Awalnya, aku tak pernah tau bagaimana caranya kamu bisa sembunyikan semua perasaanmu dariku, sampai-sampai kau menutup rapih itu semua dan menjelaskannya di suatu hari. Ntahlah itu jelas benarnya atau hanya modus belaka. Yang jelas aku suka kamu bicara seperti itu. Kau tau? Aku memang suka padamu sejak lama, dan jelas lebih lama darimu. Tapi aku tak pernah bisa mau lepas dari ketakutan tentang masalalu ku sendiri. Ntah bagaimana kamu menganggapnya. Aku hanya takut menyakitimu. Perihal aku tak terlalu mempercayaimu, itu memang benar. Aku asyik dengan ketakutanku, sampai untuk mempercayaimu saja, aku belum bisa. Maafkan aku.

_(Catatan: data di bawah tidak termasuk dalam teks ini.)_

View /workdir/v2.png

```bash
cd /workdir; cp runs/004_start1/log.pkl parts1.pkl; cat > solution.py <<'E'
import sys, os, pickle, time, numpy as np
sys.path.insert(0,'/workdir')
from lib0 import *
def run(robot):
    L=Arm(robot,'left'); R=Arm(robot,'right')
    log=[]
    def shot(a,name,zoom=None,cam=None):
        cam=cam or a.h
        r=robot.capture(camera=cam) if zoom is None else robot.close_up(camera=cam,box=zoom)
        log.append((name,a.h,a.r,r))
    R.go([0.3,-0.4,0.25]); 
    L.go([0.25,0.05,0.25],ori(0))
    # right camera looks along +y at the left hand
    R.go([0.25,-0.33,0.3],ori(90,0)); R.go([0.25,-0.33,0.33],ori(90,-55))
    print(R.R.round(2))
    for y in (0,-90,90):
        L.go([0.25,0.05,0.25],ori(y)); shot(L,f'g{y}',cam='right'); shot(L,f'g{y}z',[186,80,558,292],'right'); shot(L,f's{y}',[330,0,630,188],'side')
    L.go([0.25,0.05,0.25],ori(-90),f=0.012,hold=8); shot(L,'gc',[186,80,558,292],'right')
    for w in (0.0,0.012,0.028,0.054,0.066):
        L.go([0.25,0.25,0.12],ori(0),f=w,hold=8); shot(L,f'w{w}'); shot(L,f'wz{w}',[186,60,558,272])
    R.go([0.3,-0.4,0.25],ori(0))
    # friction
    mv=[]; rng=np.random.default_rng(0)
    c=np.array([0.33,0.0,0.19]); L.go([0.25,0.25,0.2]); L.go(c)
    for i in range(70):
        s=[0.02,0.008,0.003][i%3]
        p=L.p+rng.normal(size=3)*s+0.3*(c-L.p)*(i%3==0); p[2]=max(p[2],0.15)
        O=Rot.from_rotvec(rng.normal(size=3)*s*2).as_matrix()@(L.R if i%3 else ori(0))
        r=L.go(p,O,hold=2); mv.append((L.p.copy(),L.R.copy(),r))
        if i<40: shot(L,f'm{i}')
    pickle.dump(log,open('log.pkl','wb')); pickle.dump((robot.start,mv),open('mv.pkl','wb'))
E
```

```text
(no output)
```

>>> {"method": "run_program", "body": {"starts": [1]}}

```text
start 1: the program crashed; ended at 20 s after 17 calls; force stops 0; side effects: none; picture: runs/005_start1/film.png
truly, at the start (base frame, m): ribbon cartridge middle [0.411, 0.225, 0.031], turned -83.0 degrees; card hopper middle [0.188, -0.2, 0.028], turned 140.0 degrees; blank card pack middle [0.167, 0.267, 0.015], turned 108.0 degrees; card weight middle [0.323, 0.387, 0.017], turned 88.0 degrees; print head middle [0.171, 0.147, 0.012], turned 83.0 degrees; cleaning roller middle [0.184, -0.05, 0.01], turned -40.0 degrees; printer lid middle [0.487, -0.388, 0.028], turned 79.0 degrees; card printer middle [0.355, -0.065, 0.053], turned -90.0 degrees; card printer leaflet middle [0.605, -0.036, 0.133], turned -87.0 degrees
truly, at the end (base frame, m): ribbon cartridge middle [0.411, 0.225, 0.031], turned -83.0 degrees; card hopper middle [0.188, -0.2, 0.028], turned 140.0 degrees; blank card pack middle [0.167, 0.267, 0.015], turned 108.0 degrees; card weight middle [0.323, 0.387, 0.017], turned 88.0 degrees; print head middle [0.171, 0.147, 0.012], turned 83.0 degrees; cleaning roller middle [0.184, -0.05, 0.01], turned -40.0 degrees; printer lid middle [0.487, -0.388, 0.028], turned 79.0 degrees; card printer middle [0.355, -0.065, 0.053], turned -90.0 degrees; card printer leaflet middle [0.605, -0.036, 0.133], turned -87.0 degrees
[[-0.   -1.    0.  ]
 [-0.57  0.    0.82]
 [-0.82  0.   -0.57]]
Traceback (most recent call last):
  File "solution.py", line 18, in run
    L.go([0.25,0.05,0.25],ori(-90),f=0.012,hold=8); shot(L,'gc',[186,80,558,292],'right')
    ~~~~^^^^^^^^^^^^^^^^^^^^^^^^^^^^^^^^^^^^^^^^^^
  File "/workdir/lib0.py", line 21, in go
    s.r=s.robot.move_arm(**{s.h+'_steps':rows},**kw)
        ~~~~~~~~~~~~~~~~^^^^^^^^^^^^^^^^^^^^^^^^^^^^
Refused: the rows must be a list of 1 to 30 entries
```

Kurasa, ini bukan awal yang baik. Melihatmu yang benar-benar baru putus dari mantanmu, dan melihatku yang selalu asyik dengan ketakutanku, membuatku makin khawatir. Khawatir, jikalau ini adalah sebuah pelampiasan dari diri masing-masing.
Kau tau, aku selalu bicara denganmu tentang ketakutanku, dan kamu selalu membantuku melewatinya. Ya, memang kamu awal dari semua pemberhentian kegalauanku, memang kamu yang ada disini saat aku mulai merasa hal itu lagi, memang kamu yang membuat semuanya berubah. Kamu.... kenapa harus kamu?
Kau tau, aku berharap ini hanya mimpi. Semua ketakutanku, semua prasangka burukku tentang kita, dan aku berharap, esok adalah hari baik untuk kita. Hari baik agar kita tetap menjadi kita.